DATES: Effective June 30, 2016.

Comment date: Comments on the interim rule should be submitted in writing to the address shown below on or before August 29, 2016 to be considered in the formation of a final rule.

ADDRESSES: Submit comments identified by DFARS Case 2016-D014, using any of the following methods:

[cir] Regulations.gov: http://www.regulations.gov. Submit comments

via the Federal eRulemaking portal by entering “DFARS Case 2016-D014” under the heading “Enter keyword or ID” and selecting “Search.” Select the link “Submit a Comment” that corresponds with “DFARS Case 2016-D014.” Follow the instructions provided at the “Submit a Comment” screen. Please include your name, company name (if any), and “DFARS Case 2016-D014” on your attached document.

[cir] Email: osd.dfars@mail.mil. Include DFARS Case 2016-D014 in the subject line of the message.

[cir] Fax: 571-372-6094.

[cir] Mail: Defense Acquisition Regulations System, Attn: Mr. Dustin Pitsch, OUSD(AT&L)DPAP/DARS, Room 3B941, 3060 Defense Pentagon, Washington, DC 20301-3060.

Comments received generally will be posted without change to http://www.regulations.gov, including any personal information provided. To confirm receipt of your comment(s), please check www.regulations.gov, approximately two to three days after submission to verify posting (except allow 30 days for posting of comments submitted by mail).

FOR FURTHER INFORMATION CONTACT: Mr. Dustin Pitsch, telephone 571-372-6090.

SUPPLEMENTARY INFORMATION:

I. Background

This interim rule revises the DFARS to implement section 892 of the National Defense Authorization Act (NDAA) for Fiscal Year (FY) 2016 (Pub. L. 114-92). Section 892 amends section 866 of the NDAA for FY 2011 (Pub. L. 111-383) to modify the criteria for use of the pilot program on acquisition of military purpose nondevelopmental items. Section 892 removes the requirements under the program for the use of competitive procedures and for awards to be made to nontraditional defense contractors. Section 892 also increases the threshold for use of the pilot program to contracts up to $100 million.

Section 866 was implemented in DFARS rule 2011-D034, Pilot Program on Acquisition of Military Purpose Nondevelopmental Items (77 FR 2653), which allowed for the creation of the pilot program to test whether the streamlined procedures, similar to those available for commercial items, can serve as an effective incentive for nontraditional defense contractors to channel investment and innovation into areas that are useful to DoD and provide items developed exclusively at private expense to meet validated military requirements.

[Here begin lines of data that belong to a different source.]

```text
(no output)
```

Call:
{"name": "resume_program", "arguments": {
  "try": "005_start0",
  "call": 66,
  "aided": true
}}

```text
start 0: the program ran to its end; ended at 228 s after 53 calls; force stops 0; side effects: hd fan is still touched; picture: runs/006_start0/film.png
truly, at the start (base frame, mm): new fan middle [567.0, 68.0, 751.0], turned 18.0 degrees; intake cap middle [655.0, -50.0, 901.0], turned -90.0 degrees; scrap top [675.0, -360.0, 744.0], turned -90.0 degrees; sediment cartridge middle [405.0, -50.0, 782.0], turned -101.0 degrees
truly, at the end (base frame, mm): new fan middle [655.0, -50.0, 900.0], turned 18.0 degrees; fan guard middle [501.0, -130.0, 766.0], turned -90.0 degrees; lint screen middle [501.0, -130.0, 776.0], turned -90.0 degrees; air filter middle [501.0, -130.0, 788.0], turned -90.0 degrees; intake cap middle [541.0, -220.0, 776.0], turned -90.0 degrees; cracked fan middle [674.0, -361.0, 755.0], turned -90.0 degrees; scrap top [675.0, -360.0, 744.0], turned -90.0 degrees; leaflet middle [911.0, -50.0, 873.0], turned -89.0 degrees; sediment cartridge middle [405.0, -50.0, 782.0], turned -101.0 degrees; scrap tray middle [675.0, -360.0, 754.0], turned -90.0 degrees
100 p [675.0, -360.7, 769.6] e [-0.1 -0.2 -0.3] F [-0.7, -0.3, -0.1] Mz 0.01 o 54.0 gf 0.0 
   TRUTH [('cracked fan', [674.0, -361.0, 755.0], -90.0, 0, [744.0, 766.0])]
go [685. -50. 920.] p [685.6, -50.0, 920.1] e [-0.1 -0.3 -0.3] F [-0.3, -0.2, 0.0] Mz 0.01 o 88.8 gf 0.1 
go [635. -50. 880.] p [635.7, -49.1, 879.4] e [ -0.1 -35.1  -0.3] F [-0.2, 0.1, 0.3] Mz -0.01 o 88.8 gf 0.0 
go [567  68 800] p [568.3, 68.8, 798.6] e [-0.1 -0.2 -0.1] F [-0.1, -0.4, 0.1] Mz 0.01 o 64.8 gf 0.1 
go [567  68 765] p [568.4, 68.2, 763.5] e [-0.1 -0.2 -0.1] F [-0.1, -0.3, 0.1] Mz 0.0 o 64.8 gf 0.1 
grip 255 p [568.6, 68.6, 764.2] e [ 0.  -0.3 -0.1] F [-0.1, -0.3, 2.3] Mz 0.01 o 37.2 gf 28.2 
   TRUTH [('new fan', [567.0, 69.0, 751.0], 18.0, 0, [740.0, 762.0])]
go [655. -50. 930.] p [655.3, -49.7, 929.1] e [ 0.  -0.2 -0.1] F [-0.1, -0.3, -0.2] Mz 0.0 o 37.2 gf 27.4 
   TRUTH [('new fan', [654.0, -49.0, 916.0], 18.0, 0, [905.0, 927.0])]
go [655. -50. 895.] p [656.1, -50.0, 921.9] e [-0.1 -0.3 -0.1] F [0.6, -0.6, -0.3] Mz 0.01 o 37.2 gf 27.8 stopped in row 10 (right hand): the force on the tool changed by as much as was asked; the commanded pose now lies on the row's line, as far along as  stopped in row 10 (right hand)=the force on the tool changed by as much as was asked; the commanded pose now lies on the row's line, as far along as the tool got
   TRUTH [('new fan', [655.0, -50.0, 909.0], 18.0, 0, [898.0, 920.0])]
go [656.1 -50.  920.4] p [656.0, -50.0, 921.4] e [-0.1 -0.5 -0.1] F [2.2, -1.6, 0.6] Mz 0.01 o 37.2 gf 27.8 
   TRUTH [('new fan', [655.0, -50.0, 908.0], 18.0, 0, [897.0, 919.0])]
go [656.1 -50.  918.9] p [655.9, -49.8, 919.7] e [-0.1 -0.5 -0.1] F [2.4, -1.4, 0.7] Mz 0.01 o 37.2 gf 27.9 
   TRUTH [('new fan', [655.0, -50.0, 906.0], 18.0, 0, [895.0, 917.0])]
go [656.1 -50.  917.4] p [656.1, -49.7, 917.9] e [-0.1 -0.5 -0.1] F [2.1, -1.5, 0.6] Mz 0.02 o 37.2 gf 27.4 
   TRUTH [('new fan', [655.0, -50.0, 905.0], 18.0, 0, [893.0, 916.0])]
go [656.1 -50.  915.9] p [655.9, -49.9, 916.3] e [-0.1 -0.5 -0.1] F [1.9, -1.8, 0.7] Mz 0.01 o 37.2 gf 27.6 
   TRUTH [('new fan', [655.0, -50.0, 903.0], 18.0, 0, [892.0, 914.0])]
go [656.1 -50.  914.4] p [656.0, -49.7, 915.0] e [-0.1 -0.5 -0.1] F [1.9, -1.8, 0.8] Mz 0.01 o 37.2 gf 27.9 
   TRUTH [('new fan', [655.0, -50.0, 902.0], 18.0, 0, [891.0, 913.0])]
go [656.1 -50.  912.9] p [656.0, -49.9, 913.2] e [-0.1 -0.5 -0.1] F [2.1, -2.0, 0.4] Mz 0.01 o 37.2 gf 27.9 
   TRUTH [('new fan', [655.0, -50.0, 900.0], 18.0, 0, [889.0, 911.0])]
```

The DFARS changes proposed by this rule will allow for increased opportunities to utilize the pilot program.

II. Discussion and Analysis

This rule amends DFARS subpart 212.71 by--

Deleting the term “nontraditional defense contractor” and the associated definition;

Removing the requirement that pilot program contracts be awarded using competitive procedures;

Increasing the maximum contract award value threshold for use of the pilot program from $53.5 million to $100 million; and

Revising the prescription for the provision at 252.212-7002 for use only when the pilot program will be used.

Conforming changes are made to DFARS provision 252.212-7002, Pilot Program for Acquisition of Military-Purpose Nondevelopmental Items, to include removal of the requirement at paragraph (c) for offerors to represent by submission of an offer that the firm is a nontraditional contractor.

This rule also makes one editorial change to provide at DFARS 212.7101 the full text of the definitions of “military-purpose nondevelopmental items” and “nondevelopmental items.”

III. Applicability to Contracts at or Below the Simplified Acquisition Threshold and for Commercial Items, Including Commercially Available Off-the-Shelf Items

DoD does not intend to apply the requirements of section 892 of the NDAA for FY 2016 to contracts at or below the simplified acquisition threshold (SAT) or for the acquisition of commercial items, including commercially available off-the-shelf (COTS) items.

A. Applicability to Contracts at or Below the SAT

41 U.S.C. 1905 governs the applicability of laws to contracts or subcontracts in amounts not greater than the simplified acquisition threshold. It is intended to limit the applicability of laws to such contracts or subcontracts. 41 U.S.C. 1905 provides that if a provision of law contains criminal or civil penalties, or if the FAR Council makes a written determination that it is not in the best interest of the Federal Government to exempt contracts or subcontracts at or below the SAT, the law will apply to them. The Director, Defense Procurement and Acquisition Policy (DPAP), is the appropriate authority to make comparable determinations for regulations to be published in the DFARS, which is part of the FAR system of regulations. DoD did not make that determination. Therefore, this rule does not apply below the simplified acquisition threshold.

B. Applicability to Contracts for the Acquisition of Commercial Items, Including COTS Items

41 U.S.C. 1906 governs the applicability of laws to contracts for the acquisition of commercial items, and is intended to limit the applicability of laws to contracts for the acquisition of commercial items. 41 U.S.C. 1906 provides that if a provision of law contains criminal or civil penalties, or if the FAR Council makes a written determination that it is not in the best interest of the Federal Government to exempt commercial item contracts, the provision of law will apply to contracts for the acquisition of commercial items. Likewise, 41 U.S.C. 1907 governs the applicability of laws to COTS items, with the Administrator for Federal Procurement Policy the decision authority to determine that it is in the best interest of the Government to apply a provision of law to acquisitions of COTS items in the FAR. The Director, DPAP, is the appropriate authority to make comparable determinations for regulations to be published in the DFARS, which is part of the FAR system of regulations. DoD did not make that determination. While FAR part 12 commercial procedures may be used to acquire military purpose nondevelopmental items under this pilot program, the rule will not apply to the acquisition of commercial items.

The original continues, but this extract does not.